性能比較 (Overall Performance Comparison)

ChameSCの全体的な性能向上

  • ベースラインと比較して34.3%の性能向上
  • 特にインデックスメモリアクセスを多用するアプリケーションで41.3%の改善。
  • backpropindMM では 最大80%の性能向上。
  • 要因としては、スーパースカラコアのアイドルメモリユニットを活用することで、ベクトルメモリアクセスのボトルネックを大幅に軽減したこと。

既存のプリフェッチ技術との比較

  • Stride
    • 規則的なメモリアクセス(ストライドパターン)には効果的だが、不規則なアクセスには対応できず、ChameSCに対して18.2%劣る。
  • Berti
    • ローカルデルタ型プリフェッチャだが、予測精度が低く、キャッシュ汚染を引き起こす。ChameSCの約半分の性能改善(+16.8%)にとどまる。
  • IPCP
    • 命令ポインタ分類ベースのプリフェッチ手法で、短い距離のアクセスには有効だが、大規模なベクトルメモリアクセスには対応困難。

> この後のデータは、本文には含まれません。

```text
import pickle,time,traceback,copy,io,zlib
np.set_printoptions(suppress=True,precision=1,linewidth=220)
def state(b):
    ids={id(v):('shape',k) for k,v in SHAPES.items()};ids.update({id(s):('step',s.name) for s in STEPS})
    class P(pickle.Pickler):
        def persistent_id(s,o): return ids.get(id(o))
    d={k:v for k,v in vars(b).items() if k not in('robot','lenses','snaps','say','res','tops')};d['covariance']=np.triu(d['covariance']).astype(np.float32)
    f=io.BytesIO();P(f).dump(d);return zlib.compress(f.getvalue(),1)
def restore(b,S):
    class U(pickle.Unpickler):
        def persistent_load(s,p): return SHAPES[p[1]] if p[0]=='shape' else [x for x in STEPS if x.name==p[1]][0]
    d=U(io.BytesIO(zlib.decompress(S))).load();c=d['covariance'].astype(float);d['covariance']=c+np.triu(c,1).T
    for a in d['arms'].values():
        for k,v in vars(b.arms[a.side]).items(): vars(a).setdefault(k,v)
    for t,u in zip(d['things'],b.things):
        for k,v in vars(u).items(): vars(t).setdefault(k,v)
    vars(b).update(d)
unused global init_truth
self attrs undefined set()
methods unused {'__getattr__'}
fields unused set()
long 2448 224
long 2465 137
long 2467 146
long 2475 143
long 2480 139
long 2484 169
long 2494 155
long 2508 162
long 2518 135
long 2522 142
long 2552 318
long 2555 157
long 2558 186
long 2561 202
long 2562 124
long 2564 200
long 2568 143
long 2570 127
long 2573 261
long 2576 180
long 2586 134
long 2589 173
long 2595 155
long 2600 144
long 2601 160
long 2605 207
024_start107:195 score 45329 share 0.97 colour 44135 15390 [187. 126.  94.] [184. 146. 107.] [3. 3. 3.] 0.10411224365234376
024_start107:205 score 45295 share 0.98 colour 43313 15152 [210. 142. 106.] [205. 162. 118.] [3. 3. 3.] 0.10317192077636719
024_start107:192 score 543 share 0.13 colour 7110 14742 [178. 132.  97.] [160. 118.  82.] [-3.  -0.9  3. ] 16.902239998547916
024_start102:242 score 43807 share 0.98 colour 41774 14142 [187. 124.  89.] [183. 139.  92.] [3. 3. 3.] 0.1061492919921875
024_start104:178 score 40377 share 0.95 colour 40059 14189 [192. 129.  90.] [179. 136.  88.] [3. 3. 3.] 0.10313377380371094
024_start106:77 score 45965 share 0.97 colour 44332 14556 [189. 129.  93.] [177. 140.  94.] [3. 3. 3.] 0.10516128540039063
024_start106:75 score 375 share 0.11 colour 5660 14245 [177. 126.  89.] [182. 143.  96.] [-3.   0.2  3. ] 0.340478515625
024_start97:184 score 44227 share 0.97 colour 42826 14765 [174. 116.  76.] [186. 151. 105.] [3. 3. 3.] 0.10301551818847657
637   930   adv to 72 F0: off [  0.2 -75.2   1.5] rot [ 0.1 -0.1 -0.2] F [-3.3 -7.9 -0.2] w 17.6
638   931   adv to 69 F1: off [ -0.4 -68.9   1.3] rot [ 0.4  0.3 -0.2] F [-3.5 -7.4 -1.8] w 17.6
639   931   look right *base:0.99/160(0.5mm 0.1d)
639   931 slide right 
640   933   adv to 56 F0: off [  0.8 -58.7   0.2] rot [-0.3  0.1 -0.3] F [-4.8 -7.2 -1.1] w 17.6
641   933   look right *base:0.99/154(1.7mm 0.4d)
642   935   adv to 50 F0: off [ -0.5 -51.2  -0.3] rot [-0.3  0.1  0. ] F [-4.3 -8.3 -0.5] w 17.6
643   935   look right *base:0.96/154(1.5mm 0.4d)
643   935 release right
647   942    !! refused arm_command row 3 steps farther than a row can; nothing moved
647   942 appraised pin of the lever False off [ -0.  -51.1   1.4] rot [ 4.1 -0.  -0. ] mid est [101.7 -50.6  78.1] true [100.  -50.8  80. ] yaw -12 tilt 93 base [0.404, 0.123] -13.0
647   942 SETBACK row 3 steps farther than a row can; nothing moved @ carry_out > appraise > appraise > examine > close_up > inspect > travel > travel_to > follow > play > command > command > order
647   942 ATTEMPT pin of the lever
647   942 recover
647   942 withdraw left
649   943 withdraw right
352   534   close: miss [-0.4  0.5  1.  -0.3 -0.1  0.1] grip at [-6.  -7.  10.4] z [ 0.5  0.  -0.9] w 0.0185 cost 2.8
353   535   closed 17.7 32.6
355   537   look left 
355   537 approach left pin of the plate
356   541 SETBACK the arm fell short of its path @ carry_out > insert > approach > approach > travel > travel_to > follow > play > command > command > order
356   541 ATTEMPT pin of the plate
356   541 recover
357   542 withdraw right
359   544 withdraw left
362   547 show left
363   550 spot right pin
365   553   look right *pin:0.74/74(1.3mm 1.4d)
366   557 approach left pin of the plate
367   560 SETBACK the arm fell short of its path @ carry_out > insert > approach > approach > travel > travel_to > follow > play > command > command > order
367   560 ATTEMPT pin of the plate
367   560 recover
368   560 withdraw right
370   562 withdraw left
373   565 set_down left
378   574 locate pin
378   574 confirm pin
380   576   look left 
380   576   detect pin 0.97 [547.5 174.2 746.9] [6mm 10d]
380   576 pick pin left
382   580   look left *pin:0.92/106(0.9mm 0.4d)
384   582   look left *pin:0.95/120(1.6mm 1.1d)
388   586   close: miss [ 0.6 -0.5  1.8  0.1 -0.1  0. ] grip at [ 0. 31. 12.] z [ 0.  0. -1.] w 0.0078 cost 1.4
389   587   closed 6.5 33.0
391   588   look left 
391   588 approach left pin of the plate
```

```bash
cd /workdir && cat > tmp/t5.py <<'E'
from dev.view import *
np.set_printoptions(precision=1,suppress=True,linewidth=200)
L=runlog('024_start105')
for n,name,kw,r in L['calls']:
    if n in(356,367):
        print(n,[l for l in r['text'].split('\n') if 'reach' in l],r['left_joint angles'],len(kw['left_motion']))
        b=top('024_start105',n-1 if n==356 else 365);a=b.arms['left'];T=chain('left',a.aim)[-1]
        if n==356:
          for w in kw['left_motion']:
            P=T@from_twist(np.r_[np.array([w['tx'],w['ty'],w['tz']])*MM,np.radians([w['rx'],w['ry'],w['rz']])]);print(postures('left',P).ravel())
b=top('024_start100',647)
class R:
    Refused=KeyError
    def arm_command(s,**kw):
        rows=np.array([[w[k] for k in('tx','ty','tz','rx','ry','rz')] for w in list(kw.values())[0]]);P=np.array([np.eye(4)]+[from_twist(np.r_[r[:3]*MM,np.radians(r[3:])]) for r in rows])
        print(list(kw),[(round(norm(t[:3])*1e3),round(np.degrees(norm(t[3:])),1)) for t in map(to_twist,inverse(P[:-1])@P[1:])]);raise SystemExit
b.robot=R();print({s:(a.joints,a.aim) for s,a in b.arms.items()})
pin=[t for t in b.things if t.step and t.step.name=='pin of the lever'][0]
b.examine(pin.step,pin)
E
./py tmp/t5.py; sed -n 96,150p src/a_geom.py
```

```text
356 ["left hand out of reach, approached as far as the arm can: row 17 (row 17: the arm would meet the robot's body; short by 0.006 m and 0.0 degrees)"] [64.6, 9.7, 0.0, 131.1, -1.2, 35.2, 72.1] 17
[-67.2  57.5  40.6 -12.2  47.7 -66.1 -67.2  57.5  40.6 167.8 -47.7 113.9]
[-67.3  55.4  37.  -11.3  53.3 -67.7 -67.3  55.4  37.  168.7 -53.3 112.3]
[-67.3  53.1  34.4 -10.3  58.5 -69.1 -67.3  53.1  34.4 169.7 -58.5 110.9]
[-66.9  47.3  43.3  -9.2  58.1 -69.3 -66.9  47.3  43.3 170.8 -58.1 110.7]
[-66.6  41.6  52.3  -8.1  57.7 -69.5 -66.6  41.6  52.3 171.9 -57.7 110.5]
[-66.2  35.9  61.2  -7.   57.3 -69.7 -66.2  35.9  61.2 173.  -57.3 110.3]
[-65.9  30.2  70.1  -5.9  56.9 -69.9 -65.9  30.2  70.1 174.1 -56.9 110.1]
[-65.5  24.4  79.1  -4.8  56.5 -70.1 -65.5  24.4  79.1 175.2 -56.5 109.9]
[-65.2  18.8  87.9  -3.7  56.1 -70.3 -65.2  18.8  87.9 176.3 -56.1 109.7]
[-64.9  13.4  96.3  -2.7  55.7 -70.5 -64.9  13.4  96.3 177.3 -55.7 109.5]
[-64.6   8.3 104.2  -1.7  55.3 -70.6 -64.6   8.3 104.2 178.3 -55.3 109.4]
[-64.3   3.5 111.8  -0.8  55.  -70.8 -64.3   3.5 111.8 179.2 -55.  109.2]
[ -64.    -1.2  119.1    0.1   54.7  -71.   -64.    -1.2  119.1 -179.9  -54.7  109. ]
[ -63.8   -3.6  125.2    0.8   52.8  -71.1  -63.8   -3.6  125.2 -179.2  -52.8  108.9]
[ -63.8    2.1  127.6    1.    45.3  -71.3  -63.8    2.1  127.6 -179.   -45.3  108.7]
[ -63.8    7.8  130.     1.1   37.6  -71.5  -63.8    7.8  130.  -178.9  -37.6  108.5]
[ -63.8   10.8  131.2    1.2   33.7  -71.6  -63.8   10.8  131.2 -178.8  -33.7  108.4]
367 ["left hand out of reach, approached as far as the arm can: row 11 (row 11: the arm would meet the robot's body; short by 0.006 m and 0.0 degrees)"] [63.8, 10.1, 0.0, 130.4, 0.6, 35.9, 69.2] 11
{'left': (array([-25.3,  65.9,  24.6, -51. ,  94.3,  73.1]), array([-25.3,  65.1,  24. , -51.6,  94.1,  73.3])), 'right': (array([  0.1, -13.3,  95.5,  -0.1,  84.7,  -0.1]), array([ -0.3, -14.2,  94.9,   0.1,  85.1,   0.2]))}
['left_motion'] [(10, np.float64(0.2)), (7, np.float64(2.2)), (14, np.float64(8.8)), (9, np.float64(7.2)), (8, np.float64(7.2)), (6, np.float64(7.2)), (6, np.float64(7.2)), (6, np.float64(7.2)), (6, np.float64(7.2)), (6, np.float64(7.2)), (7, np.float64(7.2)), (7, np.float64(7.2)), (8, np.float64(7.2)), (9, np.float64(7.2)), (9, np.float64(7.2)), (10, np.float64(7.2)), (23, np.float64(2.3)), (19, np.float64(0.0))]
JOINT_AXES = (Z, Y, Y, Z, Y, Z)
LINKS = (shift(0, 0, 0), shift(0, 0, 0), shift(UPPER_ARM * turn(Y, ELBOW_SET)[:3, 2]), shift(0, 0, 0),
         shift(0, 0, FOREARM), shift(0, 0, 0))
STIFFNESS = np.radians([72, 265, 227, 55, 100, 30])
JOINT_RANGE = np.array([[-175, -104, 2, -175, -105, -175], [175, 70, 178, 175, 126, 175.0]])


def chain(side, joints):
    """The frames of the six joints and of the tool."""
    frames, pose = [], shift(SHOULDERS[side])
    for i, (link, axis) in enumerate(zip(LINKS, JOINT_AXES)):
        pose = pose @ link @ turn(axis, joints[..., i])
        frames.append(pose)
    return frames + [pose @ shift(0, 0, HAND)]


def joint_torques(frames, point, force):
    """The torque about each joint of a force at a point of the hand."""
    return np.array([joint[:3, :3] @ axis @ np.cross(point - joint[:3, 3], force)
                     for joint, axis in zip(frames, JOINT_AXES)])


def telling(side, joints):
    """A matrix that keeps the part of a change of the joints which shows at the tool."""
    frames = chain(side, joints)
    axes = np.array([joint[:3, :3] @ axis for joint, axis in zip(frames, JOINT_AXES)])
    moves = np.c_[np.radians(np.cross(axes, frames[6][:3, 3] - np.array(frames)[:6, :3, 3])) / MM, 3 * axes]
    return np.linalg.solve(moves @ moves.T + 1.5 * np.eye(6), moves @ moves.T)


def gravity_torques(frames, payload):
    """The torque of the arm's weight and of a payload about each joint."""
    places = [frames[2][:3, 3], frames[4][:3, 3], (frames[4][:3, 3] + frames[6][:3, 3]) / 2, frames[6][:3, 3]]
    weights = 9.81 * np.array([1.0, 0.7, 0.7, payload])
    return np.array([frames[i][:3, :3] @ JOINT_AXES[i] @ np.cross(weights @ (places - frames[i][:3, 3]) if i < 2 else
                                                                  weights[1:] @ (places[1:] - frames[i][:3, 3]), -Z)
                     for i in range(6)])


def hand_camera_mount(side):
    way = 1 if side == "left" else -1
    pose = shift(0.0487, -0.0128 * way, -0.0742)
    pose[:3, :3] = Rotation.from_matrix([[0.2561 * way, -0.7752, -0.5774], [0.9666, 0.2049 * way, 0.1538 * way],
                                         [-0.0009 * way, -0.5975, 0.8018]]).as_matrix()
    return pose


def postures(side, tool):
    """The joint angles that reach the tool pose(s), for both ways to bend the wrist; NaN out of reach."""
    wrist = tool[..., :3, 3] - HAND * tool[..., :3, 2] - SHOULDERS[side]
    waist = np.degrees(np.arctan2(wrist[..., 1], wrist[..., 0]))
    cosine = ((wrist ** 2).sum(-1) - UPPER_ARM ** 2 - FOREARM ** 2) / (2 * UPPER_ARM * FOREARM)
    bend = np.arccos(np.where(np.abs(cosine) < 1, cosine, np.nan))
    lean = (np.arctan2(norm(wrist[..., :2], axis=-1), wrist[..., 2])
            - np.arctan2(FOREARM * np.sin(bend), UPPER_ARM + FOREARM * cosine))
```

ChameSCと比較して12.7%劣る。

メモリアクセス遅延の削減 (Memory Access Latency Reduction)

  • Berti: 9.2%の遅延削減
  • IPCP: 8.8%の遅延削減
  • ChameSC: 36.5%の遅延削減

  • 理由としては、既存のプリフェッチ手法はヒューリスティックに基づいた予測だが、ChameSCは実際に必要なデータだけをプリフェッチするため、無駄なメモリアクセスが発生しない。


キャッシュヒット率とL2アクセスの削減 (Cache Hit Rate and L2 Access Reduction)**

  • ベースライン: 35.1%のデータがL2からフェッチ
  • ChameSC: L2アクセスが12.6%削減
  • プロアクティブキャッシュの効果
    • プリフェッチしたデータをスーパースカラコアのL1キャッシュに保存。
    • ベクトルエンジンがデータを要求すると、L2ではなくL1から取得できる確率が向上。

キャッシュ汚染の抑制

  • 従来のプリフェッチ手法は不要なデータをプリフェッチし、L1キャッシュを汚染する可能性がある。
  • ChameSCはスーパースカラコアのL1を別途プロアクティブキャッシュとして利用し、L1の本来の機能を維持。

追加評価: ハードウェアコスト (Hardware Cost Analysis)

  • 新規ハードウェアの追加は最小限
    • プリフェッチコントローラ: 640ビットのレジスタ追加(64ビット×2のスカラレジスタ+512ビットのベクトルレジスタ)。
    • ロード/ストアキュー: 1ビットのプリフェッチフラグ追加。
    • 制御回路: 既存のメモリユニットを再利用するため、追加コストは低い。